One of the longer ones in The Attentive Life, Chapter 6 (as least to my sensibilities) rambles a bit. While there’s nothing wrong with a good ramble, I nevertheless I sometimes find myself wishing that Ford would get to the point more quickly than he tends to do so. And, if I may, another quibble: more and more I’m finding that Ford provides citations of sources quite selectively. More than once I wanted to see the source of a quotation only to be disappointed. For example, Ford tells us that John Cassan is responsible for defining acedia [sloth, indolence] as ‘the noonday demon” (121); but when I went to the notes to see where, I found no documentation.

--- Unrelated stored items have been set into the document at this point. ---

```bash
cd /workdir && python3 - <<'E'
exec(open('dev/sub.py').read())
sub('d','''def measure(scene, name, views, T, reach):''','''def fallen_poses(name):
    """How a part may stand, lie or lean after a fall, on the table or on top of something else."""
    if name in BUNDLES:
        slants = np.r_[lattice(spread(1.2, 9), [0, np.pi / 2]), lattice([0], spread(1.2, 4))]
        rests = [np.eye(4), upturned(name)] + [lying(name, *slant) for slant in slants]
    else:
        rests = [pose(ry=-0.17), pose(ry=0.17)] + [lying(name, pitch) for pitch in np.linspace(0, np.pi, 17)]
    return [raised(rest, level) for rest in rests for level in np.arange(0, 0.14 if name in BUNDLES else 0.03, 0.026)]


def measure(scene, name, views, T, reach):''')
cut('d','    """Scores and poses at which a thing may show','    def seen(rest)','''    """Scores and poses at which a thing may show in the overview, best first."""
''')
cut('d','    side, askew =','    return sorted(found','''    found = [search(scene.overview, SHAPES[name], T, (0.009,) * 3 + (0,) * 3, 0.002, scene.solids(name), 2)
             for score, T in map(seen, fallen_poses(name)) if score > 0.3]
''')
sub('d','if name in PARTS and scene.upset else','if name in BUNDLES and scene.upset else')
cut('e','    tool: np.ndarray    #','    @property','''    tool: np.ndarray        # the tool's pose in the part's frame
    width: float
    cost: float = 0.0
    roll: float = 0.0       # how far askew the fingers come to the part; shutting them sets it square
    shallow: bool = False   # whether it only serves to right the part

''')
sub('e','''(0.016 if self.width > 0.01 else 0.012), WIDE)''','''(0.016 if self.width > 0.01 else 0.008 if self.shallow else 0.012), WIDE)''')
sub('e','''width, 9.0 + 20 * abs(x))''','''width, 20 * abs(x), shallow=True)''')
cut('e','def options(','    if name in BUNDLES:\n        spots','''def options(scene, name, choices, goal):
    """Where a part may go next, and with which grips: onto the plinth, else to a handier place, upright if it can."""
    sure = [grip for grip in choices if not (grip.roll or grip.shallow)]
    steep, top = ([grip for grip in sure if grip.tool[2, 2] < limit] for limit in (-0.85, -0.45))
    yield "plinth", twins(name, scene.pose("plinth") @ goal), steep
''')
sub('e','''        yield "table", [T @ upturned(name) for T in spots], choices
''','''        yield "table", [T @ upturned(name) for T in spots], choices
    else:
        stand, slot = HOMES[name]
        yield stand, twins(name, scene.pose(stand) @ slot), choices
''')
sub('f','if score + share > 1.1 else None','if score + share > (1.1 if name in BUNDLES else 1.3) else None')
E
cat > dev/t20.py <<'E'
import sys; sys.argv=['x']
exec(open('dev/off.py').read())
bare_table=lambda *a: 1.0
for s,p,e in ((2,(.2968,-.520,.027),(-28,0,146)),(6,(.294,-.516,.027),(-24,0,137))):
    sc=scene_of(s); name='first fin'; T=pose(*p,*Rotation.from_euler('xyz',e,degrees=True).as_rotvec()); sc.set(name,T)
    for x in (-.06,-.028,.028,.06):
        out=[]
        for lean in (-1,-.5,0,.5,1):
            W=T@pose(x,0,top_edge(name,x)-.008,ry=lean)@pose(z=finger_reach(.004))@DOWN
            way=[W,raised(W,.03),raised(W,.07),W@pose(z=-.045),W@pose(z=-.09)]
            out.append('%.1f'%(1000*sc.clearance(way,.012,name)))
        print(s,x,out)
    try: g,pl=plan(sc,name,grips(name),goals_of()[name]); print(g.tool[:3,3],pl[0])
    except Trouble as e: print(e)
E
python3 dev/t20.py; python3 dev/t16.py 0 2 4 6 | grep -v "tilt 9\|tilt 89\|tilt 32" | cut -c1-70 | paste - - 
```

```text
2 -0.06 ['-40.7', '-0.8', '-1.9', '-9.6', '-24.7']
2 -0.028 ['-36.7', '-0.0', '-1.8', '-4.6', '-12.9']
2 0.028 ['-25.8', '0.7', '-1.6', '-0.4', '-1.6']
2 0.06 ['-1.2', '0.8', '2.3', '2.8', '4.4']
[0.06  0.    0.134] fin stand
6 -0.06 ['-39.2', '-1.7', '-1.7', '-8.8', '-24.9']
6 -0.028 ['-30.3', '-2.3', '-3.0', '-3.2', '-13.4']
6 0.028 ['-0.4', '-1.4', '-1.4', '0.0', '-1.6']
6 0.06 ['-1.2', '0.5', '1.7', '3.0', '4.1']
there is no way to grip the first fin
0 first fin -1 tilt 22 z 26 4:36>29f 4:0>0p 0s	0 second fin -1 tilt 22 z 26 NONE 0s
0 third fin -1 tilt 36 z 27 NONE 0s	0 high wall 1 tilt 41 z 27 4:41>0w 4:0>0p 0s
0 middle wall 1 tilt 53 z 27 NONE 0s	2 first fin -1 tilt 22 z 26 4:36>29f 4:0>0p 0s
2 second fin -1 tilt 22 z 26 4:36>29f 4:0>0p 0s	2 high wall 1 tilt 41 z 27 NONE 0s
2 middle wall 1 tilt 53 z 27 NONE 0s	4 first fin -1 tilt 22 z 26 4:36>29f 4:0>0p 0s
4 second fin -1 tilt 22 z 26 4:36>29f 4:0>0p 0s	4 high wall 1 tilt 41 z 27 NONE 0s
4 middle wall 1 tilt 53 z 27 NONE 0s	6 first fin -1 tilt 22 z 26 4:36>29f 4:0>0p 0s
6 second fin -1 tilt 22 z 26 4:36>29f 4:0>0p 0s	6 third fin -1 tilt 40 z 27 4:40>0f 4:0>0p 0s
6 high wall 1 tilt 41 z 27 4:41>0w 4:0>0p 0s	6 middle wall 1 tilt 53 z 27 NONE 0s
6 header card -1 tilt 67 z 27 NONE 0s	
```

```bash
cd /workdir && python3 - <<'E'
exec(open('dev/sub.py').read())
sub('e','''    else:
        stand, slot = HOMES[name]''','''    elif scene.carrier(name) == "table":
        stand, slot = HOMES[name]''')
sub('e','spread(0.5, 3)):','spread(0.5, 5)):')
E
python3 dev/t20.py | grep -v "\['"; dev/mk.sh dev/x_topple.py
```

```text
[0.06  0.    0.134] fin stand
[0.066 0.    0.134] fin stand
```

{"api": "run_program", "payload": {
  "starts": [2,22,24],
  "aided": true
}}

Or again, when Ford tells the little story of the conversation between a “woman trying to practice centering prayer” and Thomas Keating (129), there’s no citation in the endnotes. Such disappointments, I suppose, for quite natural for the likes of me, a retired professor who over the course of more than thirty years has tried to teach thousands of students the joys of citation--especially for readers! But, as I say, these are minor quibbles.

More importantly, I do appreciate Ford’s repeating the story about centering prayer. In case you need to remember it, here it is:


A woman trying to practice centering prayer told Thomas Keating: “I try to keep my mind on God, and to pay attention. But it seems as if I am always being distracted. I must be distracted a thousand times in twenty minutes.”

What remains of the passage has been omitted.